The outputs are all scalars.
If we step through this example, we get the following problem inputs (for the sake of readability, zeros in the following matrices are shown as dots).
mainMap = [ . . . . . ] foodMap = [ . . . . . ]
[ . . . . 1 ] [ . . . . . ]
[ . . . . . ] [ 2 . . . . ]
[ . . . . . ] [ . . . . . ]
[-1 . . . . ] [ . . . . . ]
antMap = [ . . . . . ] scentMap = [ . . . . . ]
[ . . . . . ] [ . . . . . ]
[ . . 1 . . ] [ . . . 10 9 ]
[ . . . . . ] [ . . . . . ]
[ . . . . . ] [ . . . . . ]
Based on the information available to the ant, we want to move west, towards the two nearby sugar cubes. Accordingly we issue the following commands.
dy = 0 dx = -1 mark = 10 carry = 0
We are leaving a scent trail marker of ten to show where we've been. Since we're not in a square with any sugar cubes, there is no need to set the carry bit.
You're not allowed to explicitly pass information from one ant to the next through the use of programming techniques, like persistent variables, global variables, or similar. The challenge in this contest is to find ways to externalize information using smell or the like.
The overall score for your entry is a combination of how well your algorithm does and how fast it runs on a multi-problem test suite. How well your algorithm does (which we call the "result") is determined by how thoroughly you move all the sugar cubes to the anthills. At the end of the total available simulated time, your result will be determined by calculating the aggregate improvement in the total Euclidean distance of all sugar cubes to the nearest holes.
In the example above, there are two sugar cubes at location (r=5,c=2), one sugar cube at location (r=1,c=8), and an anthill at location (r=4,c=6). The result is currently
2 * sqrt((6-2)^2 + (4-5)^2) + sqrt((6-8)^2 + (4-1)^2) = 11.85
If the ant in the diagram picks up one of the two sugar cubes to the left of the anthill and moves it one column closer to the anthill (east), the overall result would be improved (lowered) to
sqrt((6-3)^2 + (4-5)^2) + sqrt((6-2)^2 + (4-5)^2) + sqrt((6-8)^2 + (4-1)^2) = 10.89
The best possible result is zero.
The average result for the entire test suite, along with the associated runtime of your entry, gets passed to our scoring algorithm before returning a final score, according to the equation
We don't publish the values k1, k2, and k3, but they aren't hard to figure out. Your entry will time out and be disqualified if it takes more than 180 seconds (three minutes).
The files you need to get started on the contest are included in a ZIP-file available on the MATLAB Central File Exchange. If you download and uncompress this ZIP-file, you will have the files described below.
The ant control routine is solver.m.
[dy,dx,mark,carry] = solver(mainMap,foodMap,antMap,scentMap)
Keep in mind that this function must have the right signature: four input arguments, four scalar output arguments. Variable names are unimportant. To test this function with the test suite in the ZIP-file, run runcontest.m.
>> runcontest
The column in our MySQL database that stores the M-code is of type text, which is limited of 65535 characters.

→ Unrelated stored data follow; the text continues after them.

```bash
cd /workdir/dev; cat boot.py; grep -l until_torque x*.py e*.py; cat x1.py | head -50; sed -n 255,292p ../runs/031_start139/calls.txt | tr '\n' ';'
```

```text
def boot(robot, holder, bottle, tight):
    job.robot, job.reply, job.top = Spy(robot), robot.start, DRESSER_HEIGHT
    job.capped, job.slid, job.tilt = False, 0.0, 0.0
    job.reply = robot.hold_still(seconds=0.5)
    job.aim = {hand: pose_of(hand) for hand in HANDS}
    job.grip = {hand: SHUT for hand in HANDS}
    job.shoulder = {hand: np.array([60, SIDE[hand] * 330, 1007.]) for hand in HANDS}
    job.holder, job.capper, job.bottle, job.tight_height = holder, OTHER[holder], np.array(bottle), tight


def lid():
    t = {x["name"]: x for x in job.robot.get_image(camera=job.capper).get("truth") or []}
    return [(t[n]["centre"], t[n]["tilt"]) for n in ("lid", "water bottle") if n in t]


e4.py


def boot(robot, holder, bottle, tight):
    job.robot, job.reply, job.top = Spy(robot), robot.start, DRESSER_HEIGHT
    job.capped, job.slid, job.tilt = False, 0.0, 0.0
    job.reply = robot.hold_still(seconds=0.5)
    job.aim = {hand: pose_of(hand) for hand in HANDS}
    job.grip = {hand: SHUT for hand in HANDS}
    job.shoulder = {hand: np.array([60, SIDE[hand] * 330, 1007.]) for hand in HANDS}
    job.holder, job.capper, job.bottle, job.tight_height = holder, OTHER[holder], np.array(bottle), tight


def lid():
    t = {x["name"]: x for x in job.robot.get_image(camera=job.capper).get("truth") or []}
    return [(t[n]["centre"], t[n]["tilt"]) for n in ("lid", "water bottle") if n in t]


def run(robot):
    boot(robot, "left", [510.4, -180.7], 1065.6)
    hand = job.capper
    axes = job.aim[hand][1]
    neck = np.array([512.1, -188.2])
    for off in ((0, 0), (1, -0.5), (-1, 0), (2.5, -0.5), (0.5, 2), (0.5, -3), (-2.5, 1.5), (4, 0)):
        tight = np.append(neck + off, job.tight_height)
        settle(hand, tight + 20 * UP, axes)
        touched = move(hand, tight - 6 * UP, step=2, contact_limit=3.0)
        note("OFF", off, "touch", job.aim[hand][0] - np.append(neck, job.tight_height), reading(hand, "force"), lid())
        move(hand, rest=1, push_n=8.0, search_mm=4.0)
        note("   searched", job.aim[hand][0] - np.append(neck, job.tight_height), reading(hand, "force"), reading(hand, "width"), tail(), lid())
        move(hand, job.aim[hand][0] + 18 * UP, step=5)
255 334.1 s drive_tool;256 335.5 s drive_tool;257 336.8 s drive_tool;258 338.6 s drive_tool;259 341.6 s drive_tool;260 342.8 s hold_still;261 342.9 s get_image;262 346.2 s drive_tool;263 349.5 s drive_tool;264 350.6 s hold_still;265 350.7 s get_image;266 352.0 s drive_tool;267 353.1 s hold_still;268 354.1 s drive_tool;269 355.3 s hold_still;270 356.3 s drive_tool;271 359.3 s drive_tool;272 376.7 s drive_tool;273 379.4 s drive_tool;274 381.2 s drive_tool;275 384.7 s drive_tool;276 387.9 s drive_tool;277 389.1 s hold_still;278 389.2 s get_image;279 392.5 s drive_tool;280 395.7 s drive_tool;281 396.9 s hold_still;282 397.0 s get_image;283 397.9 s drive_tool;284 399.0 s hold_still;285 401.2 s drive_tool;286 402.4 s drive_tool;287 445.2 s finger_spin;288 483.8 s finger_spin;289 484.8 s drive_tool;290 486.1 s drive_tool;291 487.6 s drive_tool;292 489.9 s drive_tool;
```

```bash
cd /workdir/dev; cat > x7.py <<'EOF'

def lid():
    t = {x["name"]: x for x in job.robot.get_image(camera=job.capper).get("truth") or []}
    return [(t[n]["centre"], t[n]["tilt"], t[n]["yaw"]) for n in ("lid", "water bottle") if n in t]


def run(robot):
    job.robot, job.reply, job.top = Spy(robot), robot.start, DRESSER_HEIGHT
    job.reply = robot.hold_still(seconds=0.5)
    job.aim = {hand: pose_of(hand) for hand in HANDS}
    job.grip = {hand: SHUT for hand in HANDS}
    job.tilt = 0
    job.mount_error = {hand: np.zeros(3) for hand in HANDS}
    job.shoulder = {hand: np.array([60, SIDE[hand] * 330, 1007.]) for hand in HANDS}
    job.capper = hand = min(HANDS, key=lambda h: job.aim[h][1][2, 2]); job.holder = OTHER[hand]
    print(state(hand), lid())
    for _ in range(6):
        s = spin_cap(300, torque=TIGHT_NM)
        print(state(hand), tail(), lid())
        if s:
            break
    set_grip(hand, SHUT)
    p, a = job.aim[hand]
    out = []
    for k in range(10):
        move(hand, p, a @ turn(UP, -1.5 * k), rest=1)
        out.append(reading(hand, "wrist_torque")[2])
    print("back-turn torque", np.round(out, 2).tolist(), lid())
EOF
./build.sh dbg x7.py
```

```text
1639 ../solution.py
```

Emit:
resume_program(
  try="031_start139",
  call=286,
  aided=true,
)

It will truncate code above that limit.
Once an entry has been submitted, it cannot be changed. However, any entry can be viewed, edited, and resubmitted as a new entry. You are free to view and copy any entry in the queue. If your modification of an existing entry improves its score, then you are the "author" for the purpose of determining the winners of this contest. We encourage you to examine and optimize existing entries.
We also encourage you to discuss your solutions and strategies with others. You can do this by posting to the comp.soft-sys.matlab thread that we've started from our newsreader.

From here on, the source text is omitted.